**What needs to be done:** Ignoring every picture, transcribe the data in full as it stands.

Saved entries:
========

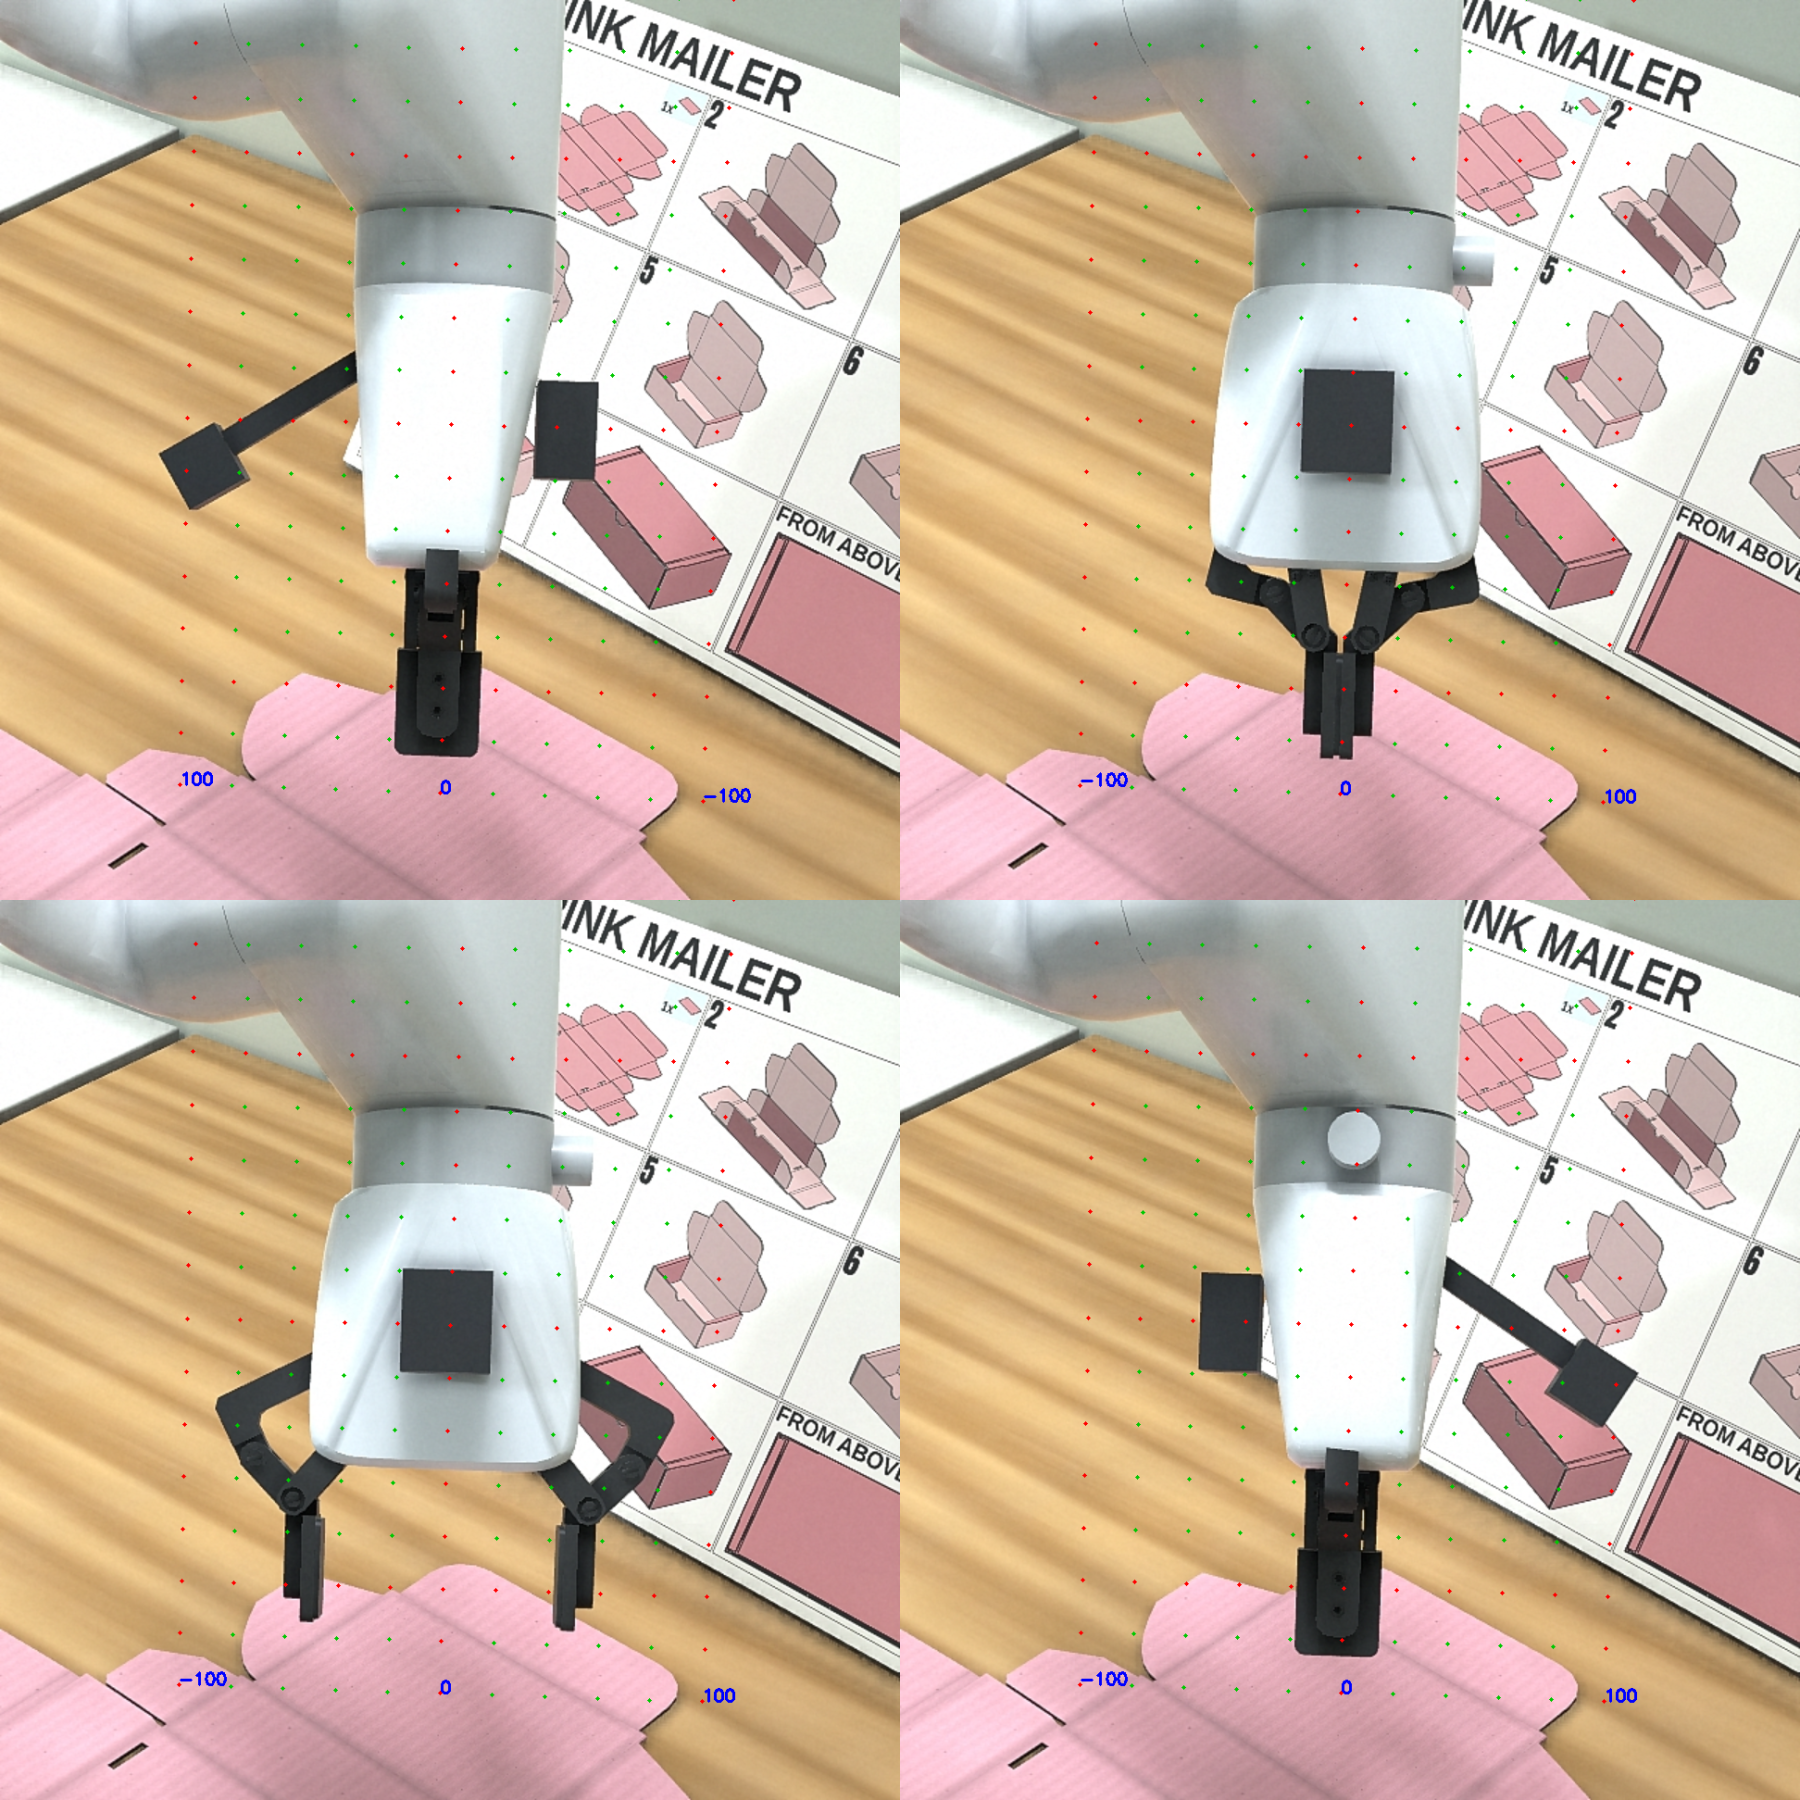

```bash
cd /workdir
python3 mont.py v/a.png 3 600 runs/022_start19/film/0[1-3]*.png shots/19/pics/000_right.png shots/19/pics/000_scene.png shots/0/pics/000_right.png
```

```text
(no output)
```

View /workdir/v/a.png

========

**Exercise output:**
```bash
cd /workdir
python3 mont.py v/a.png 3 600 runs/022_start19/film/0[1-3]*.png shots/19/pics/000_right.png shots/19/pics/000_scene.png shots/0/pics/000_right.png
```

```text
(no output)
```

View /workdir/v/a.png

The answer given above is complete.